On the other hand, the Lama might be planning to disappear along the mysterious “Middle Way” that baffles all detection. If so, the dog and Dawa Tsering might be exceedingly useful in tracing him. If the offer to send Samding with a message were not a trick, it would at least acquaint the dog with Samding’s smell; and it might be that the Lama was ignorant about a trained dog’s hunting ability.
Finally, as the carriage dawdled through the sun-baked, thronging streets, Ommony reached the conclusion that he had been guided by intuition when he gave orders to Dawa Tsering. A man who has lived in a forest for the greater part of twenty years, and has studied native life and nature in the raw as methodically as Ommony had done, achieves a faith in intuition that persists in the face of much that is called evidence. He decided to carry on, at least one step farther, trusting again to intuition that assured him he was not in serious danger and wondering whether the Lama was not quite as puzzled as himself. He glanced at the Lama’s face, hoping to detect a trace of worry.
But the Lama was asleep. He was sleeping as serenely as a child, with his head drooped forward and his shoulders leaning back into the corner. Samding made a signal not to waken him.

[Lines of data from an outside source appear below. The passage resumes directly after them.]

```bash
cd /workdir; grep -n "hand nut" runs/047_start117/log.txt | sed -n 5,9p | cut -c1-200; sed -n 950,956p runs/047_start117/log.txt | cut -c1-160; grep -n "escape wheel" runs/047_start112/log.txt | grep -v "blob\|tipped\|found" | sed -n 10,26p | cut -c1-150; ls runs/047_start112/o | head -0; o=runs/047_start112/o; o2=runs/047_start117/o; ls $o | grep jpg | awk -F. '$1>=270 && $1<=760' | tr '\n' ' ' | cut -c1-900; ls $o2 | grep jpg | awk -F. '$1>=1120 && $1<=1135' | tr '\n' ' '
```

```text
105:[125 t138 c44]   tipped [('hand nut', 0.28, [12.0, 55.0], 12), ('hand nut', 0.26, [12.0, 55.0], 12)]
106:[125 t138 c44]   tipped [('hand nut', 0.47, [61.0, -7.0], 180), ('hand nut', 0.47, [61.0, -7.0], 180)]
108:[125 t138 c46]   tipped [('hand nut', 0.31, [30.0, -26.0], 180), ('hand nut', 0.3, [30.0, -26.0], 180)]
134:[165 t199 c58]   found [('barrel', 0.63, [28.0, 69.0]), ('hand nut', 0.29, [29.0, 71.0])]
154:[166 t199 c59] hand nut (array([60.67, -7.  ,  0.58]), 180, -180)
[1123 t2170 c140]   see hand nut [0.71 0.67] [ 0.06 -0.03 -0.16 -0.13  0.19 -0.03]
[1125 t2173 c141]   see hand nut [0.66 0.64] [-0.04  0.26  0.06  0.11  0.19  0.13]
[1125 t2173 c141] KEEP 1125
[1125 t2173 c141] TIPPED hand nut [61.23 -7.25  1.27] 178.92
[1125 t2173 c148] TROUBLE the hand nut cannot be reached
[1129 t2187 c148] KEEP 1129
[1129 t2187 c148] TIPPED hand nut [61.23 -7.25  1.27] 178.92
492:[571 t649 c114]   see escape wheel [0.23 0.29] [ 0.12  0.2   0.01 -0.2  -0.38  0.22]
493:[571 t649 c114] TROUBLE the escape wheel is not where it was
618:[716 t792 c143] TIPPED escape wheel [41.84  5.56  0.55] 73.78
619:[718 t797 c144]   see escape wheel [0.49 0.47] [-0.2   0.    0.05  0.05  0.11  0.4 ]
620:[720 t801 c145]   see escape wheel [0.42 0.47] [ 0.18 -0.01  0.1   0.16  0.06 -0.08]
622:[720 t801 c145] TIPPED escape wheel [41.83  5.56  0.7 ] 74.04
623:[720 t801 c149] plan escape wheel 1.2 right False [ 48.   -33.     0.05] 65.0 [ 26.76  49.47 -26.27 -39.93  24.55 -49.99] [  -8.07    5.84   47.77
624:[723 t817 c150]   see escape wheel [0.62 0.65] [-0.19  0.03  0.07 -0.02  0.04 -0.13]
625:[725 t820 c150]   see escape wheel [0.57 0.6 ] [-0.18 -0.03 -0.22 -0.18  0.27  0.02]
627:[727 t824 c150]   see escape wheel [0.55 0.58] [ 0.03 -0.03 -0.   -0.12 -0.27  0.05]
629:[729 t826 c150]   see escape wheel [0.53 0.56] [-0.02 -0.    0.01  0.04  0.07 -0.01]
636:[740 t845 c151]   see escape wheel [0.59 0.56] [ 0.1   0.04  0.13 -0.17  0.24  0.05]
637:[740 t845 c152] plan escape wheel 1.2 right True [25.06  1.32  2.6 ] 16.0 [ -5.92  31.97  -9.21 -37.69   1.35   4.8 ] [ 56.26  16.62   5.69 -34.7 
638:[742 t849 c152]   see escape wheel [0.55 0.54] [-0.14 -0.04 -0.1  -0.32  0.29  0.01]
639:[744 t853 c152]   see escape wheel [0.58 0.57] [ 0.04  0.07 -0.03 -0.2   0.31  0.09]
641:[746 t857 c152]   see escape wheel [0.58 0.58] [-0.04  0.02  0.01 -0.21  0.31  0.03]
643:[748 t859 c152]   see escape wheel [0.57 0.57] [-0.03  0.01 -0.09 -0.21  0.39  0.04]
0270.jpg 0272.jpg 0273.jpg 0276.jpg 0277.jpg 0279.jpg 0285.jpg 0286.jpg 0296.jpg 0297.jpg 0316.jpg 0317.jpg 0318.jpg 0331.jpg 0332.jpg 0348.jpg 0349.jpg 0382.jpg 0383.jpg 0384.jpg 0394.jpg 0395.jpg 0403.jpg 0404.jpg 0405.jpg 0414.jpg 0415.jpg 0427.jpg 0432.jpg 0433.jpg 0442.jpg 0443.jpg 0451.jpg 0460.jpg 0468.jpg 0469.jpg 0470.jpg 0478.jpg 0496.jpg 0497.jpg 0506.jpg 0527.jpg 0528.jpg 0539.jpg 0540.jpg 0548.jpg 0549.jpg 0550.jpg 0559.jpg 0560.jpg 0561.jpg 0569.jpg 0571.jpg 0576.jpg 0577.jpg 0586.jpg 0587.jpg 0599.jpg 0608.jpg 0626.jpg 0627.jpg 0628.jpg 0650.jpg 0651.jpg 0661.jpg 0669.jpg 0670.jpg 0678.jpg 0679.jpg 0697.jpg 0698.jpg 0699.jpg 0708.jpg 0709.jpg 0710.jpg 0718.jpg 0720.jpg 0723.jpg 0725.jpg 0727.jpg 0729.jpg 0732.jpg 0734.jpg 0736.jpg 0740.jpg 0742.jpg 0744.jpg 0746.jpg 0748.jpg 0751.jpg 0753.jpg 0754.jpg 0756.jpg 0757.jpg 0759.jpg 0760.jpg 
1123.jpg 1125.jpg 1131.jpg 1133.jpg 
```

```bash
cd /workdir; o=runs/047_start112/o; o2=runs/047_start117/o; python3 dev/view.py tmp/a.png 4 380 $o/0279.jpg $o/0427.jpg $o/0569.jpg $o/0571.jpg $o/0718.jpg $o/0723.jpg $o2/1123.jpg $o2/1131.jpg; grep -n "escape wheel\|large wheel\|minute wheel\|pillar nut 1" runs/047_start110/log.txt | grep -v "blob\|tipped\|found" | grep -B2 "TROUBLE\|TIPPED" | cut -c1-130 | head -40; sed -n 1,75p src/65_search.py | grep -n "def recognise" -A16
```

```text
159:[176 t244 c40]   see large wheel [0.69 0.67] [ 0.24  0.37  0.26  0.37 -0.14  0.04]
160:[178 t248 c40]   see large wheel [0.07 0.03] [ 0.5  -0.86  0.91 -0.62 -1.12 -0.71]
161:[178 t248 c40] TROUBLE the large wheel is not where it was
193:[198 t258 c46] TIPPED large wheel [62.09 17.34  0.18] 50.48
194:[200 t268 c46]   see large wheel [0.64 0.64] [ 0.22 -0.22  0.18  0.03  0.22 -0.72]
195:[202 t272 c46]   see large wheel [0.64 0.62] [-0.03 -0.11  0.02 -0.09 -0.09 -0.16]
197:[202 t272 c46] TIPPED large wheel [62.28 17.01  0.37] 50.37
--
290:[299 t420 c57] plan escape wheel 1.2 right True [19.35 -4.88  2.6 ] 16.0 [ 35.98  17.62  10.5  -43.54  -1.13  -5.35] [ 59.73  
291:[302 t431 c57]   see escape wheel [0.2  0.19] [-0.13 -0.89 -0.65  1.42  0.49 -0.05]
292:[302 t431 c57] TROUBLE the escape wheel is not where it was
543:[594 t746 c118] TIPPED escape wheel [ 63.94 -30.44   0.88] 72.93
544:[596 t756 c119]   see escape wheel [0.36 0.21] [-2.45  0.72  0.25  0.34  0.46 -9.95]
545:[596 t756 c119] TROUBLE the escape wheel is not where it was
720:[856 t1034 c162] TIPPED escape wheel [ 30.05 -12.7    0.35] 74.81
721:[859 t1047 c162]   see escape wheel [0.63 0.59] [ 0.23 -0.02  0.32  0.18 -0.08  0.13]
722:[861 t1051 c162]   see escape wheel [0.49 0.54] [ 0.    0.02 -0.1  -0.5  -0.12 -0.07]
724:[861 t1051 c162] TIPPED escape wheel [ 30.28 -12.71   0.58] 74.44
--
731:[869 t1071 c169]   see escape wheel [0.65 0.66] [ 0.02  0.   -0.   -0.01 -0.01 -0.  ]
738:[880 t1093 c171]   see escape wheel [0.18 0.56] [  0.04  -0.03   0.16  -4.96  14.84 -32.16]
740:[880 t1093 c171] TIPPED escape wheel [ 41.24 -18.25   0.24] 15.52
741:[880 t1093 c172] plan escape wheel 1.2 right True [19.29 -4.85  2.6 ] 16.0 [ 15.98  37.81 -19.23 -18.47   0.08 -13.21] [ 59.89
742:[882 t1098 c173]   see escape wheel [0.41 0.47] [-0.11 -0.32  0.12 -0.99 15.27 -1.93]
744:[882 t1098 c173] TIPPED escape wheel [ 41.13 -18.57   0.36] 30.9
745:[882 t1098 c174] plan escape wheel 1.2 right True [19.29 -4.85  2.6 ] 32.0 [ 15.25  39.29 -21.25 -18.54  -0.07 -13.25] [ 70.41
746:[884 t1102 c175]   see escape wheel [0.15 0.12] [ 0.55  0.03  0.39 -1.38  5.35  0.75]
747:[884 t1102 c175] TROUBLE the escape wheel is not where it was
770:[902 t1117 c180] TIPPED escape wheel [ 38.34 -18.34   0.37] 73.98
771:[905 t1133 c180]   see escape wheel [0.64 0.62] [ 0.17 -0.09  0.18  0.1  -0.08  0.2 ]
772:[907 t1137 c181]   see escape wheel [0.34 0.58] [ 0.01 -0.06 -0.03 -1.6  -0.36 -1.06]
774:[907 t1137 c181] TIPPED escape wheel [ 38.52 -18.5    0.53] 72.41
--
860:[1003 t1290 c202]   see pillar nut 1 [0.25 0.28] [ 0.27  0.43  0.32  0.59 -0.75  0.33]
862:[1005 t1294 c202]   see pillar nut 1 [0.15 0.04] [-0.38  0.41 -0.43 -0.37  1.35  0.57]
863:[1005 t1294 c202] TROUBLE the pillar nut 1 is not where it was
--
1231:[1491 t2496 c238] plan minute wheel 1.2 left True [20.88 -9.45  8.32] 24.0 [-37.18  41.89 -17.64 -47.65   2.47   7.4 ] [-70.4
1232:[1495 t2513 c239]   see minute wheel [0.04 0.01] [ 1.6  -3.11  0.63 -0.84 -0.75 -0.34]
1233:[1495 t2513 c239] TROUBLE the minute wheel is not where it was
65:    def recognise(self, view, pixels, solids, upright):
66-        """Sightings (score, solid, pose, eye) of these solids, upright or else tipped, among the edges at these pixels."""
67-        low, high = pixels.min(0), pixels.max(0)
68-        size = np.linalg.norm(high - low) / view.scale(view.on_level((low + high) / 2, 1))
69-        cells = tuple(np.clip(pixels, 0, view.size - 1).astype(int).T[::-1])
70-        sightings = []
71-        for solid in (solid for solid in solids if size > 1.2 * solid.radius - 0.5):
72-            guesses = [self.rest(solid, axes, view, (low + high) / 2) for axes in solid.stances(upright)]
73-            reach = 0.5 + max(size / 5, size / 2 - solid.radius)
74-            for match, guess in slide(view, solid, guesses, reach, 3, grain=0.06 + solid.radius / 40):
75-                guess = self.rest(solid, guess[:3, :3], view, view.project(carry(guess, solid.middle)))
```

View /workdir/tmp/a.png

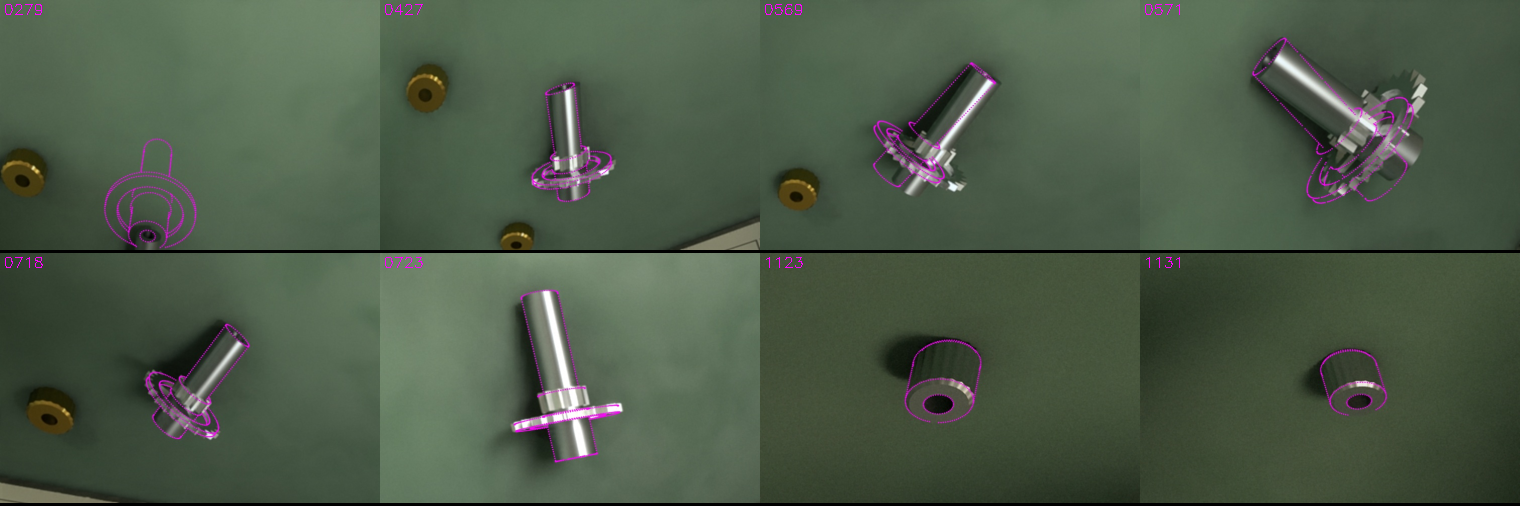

The carriage dawdled on. The Lama stirred, glanced through the slats to find out where they were, and dozed away again. The streets grew narrower, and then broadened into unpaved roads that wandered between high walls and shuttered windows, in a part of Delhi that Ommony only knew by hearsay and from books. It was shabbily exclusive—drab—with plaster peeling from old-fashioned houses and an air of detachment from excitement in all forms. Here and there a Moslem minaret uprose above surrounding flat roofs, and trees peeped over the wall of a crowded cemetery. They were going northward, toward where the ruins of really ancient Delhi shelter thieves and jackals in impenetrable scrub and mounds of debris; a district where anything might happen and no official be a word the wiser.
Suddenly the carriage checked and turned between high walls into an alley with a gate at the farther end. The driver cried aloud with a voice like a prophet of despair announcing the end of all things; the double gate swung wide, not more than a yard in advance of the horse’s nose; paved stones rang underfoot; the gates slammed shut; and the Lama came to life, opening first one eye, then the other.
“All things end—even carriage rides,” he said in English, looking hard at Ommony. But Ommony was still of the opinion it was better to pretend he did not understand that language.
Somebody opened the carriage door from outside—a Tibetan, all smiles and benedictions, robed like a medieval monk—who chattered so fast in a northern dialect that Ommony could not make head or tail of it. Samding cut short the flow of speech by pushing past him, followed by Maitraya. Ommony got out next, his eyes blinded for the moment by sunlight off the white stone walls of a courtyard; and before he could take in the scene the carriage containing the Lama moved on again and disappeared through a gate under an arch in a barrack-like building; the gate was pulled shut after it by some one on the inside.
It was a four-square courtyard, dazzling white, paved with ancient stones, surrounded on three sides by a cloister supported on wooden posts, on to which tall narrow doors opened at unequal intervals. There was no attempt at ornament, but the place had a sort of stern dignity and looked as if it might originally have been a khan for northern travelers. The windows on the walls above the cloister roof were all shuttered with slatted blinds, and there were no human beings in evidence except Samding, Maitraya and the Tibetan who had opened the carriage door; but there were sounds of many voices coming from the shuttered window of a room that opened on the cloister.
Samding stood still, facing Ommony, silent, presumably waiting for the message he was to take. Ommony spoke to him in Urdu:
“Is this our destination? Or do we go elsewhere from here?”